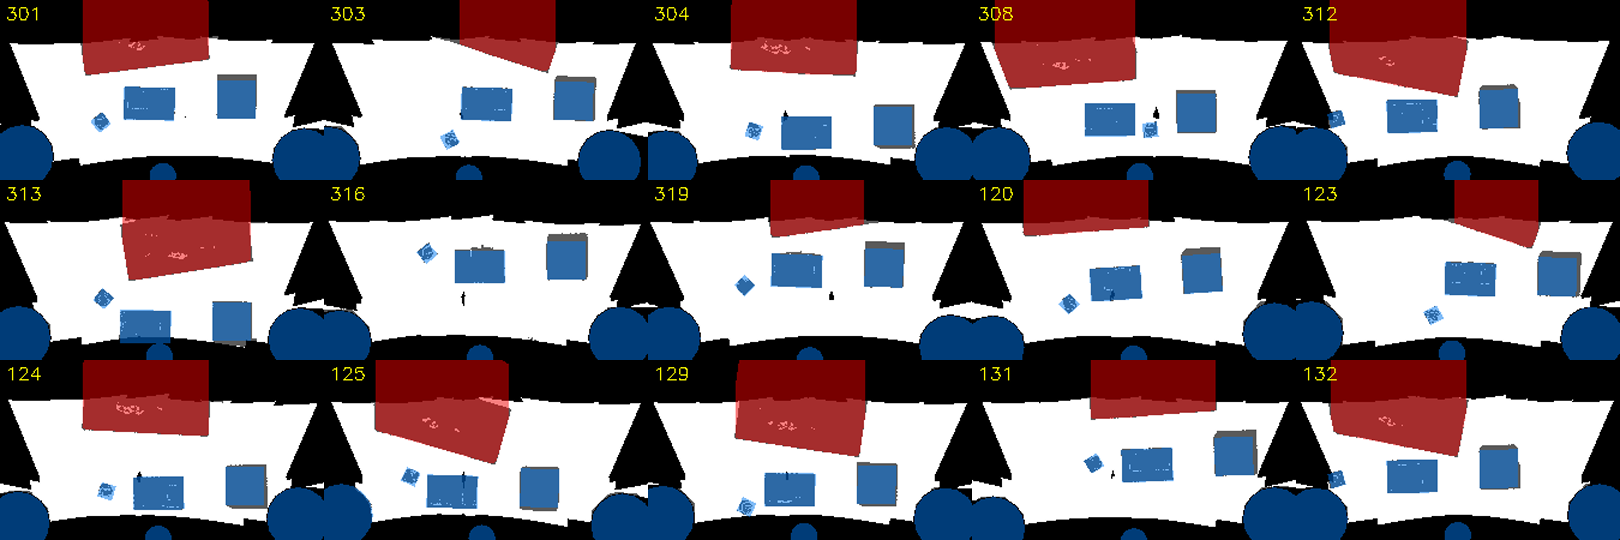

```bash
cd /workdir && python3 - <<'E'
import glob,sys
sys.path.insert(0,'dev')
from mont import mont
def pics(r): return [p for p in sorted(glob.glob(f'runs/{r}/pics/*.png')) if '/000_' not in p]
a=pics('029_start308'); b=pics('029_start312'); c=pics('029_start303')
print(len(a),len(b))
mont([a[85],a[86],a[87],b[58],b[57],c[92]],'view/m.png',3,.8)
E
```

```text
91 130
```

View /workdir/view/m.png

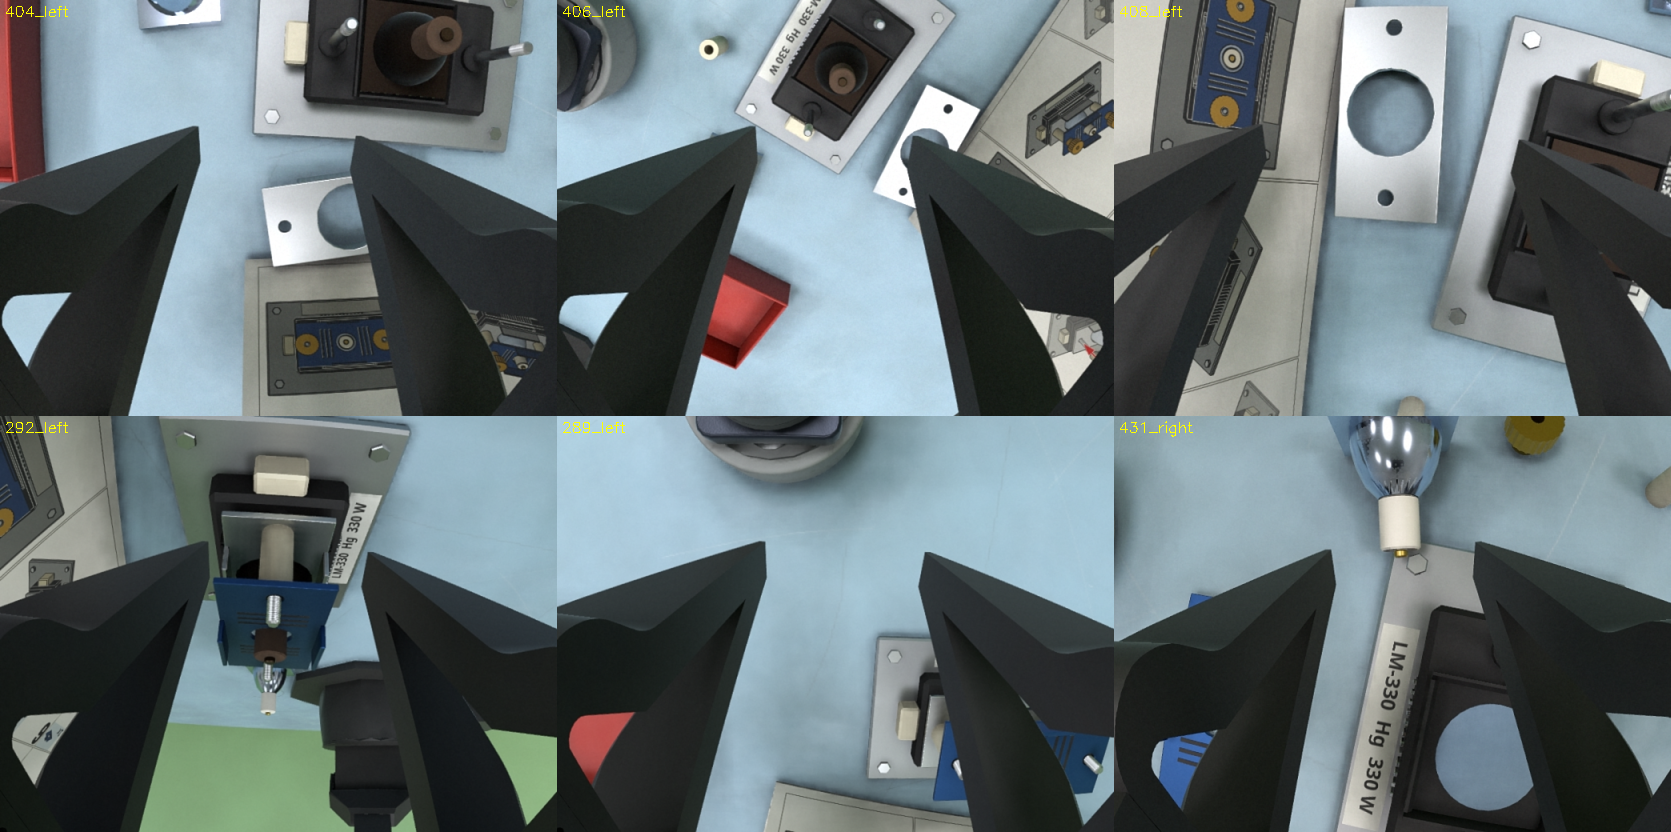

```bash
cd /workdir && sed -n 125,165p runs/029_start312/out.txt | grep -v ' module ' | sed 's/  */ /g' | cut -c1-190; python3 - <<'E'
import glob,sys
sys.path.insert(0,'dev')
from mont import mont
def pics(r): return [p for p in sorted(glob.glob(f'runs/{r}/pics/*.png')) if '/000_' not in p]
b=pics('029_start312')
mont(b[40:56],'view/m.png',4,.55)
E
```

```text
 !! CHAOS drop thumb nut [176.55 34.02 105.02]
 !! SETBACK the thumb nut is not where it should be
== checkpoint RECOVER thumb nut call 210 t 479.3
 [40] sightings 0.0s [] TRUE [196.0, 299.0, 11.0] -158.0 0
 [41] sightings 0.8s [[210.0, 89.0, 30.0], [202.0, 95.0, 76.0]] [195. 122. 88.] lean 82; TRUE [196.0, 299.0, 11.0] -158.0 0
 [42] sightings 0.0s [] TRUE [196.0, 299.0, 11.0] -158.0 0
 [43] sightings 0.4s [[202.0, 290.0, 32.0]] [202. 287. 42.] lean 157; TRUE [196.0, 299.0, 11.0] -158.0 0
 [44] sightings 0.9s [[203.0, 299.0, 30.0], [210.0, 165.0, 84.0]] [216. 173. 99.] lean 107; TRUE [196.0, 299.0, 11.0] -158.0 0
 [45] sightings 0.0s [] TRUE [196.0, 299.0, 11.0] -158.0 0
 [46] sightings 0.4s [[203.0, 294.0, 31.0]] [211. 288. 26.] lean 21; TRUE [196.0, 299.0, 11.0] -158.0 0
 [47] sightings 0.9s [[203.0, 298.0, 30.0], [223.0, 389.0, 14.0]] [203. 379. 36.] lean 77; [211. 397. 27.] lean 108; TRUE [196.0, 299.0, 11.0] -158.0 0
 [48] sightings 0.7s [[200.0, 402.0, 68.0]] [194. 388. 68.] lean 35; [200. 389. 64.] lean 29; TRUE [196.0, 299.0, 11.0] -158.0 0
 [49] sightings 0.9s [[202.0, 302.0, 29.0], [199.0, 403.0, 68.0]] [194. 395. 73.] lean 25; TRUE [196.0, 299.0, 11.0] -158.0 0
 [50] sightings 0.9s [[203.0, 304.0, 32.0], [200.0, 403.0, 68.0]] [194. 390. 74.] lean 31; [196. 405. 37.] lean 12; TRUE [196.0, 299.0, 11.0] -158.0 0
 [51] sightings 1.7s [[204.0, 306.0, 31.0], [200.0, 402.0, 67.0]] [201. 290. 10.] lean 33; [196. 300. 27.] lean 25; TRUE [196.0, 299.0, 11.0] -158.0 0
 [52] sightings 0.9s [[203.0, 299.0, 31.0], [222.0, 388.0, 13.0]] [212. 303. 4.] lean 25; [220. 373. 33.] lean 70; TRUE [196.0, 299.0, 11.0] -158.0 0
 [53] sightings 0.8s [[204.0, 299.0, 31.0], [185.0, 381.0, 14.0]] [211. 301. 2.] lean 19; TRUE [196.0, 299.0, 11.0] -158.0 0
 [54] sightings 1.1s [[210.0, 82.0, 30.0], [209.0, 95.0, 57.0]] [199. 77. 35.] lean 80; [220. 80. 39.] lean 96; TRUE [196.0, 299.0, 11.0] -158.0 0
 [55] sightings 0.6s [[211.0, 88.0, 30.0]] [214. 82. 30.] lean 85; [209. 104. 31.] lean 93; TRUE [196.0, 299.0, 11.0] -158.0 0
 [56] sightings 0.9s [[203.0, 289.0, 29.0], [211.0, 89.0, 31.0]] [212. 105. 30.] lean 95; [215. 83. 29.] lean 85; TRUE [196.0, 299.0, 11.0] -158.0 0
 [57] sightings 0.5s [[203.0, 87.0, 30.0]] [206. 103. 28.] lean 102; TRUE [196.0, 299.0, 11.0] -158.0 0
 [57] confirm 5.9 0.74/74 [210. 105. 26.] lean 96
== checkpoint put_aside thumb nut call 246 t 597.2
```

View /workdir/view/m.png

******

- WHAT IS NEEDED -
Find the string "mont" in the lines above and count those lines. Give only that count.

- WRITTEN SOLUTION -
4